Remember, the most common error regarding the apostrophe is confusion between it’s and its. It’s is the contraction for it is and its is the possessive pronoun. Even the best writers make this error, often the result of carelessness, rather than ignorance.

While the rule on possessives is simple and (almost) universal, in actual application it can be a bit complex at times.

Possessive of Compound Nouns
Compound nouns only take the ‘s at the end of the final element: Duke of Edinburgh’s gaffe, Genco Olive Oil’s customers.

Possessive of Joint Nouns
The phrase Vinnie and Sonny’s buttonmen indicates that Vinnie and Sonny are partners and jointly employ a group of buttonmen. Vinnie’s and Sonny’s buttonmen indicates that there are two groups of buttonmen, each individual employing one of the groups.

Double Possessive
Then there is the question of the double possessive. I probably shouldn’t go off on a rant here, but it never ceases to amaze me when linguists and lexicographers abuse the language to the point that they utterly fail to communicate. Of all people, they should know better. Here is what Robert Burchfield, editor of the OED2, has to say about the double possessive: “The currency of the type a friend of my father’s is not in question. It is called the post-genitive in CGEL; Jesperson says that of-phrases thus used should not be called partitive but ‘appositional’; the OED describes the construction as ‘of followed by a possessive case or absolute possessive pronoun: originally partitive but subseq. used instead of the simple possessive (of the possessor or author) where this would be awkward or ambiguous, or as equivalent to the appositive phrase’.” I don’t know about you, but it took me about three hours to figure out what Burchfield means. What is the point of writing a grammar manual if no one can understand what you say?

What Burchfield is trying to say is that constructions like a friend of my father’s or a buttonman of Vinnie’s are a common English idiom. On the face of it, the addition of the ‘s is redundant and unnecessary, but it has been done this way since we were speaking Middle English. There is nothing wrong with the double possessive. Now, why didn’t he just say that?

Adjectival Names
A common error is to use the possessive when a proper name is used as an adjective. It should be Vinnie altered the spread for the Giants game, not Vinnie altered the spread for the Giants’ game.

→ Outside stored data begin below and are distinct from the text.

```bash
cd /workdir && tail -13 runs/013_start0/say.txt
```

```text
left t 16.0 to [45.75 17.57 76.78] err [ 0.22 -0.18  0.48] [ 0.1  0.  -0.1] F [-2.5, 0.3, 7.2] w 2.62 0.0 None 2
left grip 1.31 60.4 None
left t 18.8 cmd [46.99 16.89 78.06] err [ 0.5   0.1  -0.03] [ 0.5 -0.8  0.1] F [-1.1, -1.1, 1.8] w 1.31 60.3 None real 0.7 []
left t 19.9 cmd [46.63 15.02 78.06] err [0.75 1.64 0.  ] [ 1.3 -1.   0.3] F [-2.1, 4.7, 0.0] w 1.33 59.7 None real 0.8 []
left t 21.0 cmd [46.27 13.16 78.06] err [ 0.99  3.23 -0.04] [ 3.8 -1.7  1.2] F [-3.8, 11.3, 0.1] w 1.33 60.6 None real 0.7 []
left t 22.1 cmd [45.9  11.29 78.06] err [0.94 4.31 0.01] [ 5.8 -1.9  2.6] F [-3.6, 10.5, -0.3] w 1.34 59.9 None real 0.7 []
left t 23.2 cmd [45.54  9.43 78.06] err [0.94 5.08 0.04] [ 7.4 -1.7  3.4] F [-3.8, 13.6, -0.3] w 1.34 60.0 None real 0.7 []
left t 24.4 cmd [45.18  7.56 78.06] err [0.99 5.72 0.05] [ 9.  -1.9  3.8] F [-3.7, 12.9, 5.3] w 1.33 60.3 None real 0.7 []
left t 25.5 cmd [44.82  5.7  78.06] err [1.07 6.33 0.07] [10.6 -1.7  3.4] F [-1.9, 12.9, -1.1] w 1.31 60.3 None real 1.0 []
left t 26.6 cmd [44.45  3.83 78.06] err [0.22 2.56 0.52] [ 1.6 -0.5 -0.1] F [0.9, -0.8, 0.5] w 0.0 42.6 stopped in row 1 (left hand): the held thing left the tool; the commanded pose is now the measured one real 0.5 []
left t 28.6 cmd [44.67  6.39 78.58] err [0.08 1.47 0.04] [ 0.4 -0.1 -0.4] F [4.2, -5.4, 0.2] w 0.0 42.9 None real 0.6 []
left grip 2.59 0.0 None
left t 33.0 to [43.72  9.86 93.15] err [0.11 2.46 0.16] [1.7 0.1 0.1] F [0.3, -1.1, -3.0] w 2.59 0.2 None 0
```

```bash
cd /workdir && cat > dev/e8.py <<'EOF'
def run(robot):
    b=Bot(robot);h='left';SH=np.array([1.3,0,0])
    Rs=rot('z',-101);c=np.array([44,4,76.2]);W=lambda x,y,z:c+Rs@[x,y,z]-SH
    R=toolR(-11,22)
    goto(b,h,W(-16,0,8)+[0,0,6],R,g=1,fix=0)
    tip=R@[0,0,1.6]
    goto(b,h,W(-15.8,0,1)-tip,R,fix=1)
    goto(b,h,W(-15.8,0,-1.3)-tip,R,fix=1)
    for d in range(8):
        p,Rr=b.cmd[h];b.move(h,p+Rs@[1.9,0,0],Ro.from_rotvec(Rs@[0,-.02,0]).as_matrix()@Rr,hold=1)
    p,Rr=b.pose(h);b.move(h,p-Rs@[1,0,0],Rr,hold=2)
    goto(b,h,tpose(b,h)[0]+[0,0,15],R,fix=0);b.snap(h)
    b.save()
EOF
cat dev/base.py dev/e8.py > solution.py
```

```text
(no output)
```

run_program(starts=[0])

Possessive of Possessive Names
Many businesses, like McDonald’s or Woolworth’s, use the possessive form as their name. How does one use these in the possessive? Technically, I guess one could write McDonald’s’s quarterpounders or Woolworth’s’s toys, but the only good way is to create the possessive with a prepositional phrase, as in the quarterpounders at McDonald’s or the toys at Woolworth’s.

Inanimate Objects
Some authorities argue that inanimate objects cannot possess other things, therefore one should not use the ‘s with things. They say it should be the shiny surface of the brass knuckles, not the brass knuckle’s shiny surface. This is a silly argument. One does not avoid the ownership question by using of instead of ‘s. And the possessive case is not really about ownership. If it were, Karl Marx wouldn’t have written, “Workers of the world unite! You have nothing to lose but your chains.” After all, it’s the capitalists and not the workers that own everything. He would have written, “…nothing to lose but the chains that bind you.” Rather, the possessive is really about identification and reference, about winnowing the universe of shiny surfaces down to the one shiny surface associated with a particular pair of brass knuckles. There is nothing wrong with using ‘s with inanimate objects.

Forming Plurals
In years past, the apostrophe was commonly used to form plurals of abbreviations and numerals. Hence we had the 1980’s, CPA’s, and mind your p’s and q’s. In recent years, however, this practice has been sharply reduced in occurrence. Today you are much more likely to see 1980s and CPAs. In most cases there is no confusion and it is better to simply follow the standard practice of adding just an s to form the plural. Forming the plural of individual letters, however, is tricky. But capitalizing the letter and adding s usually works, as in mind your Ps and Qs.

It is a good practice to keep the rules pure. Don’t use ‘s to form plurals.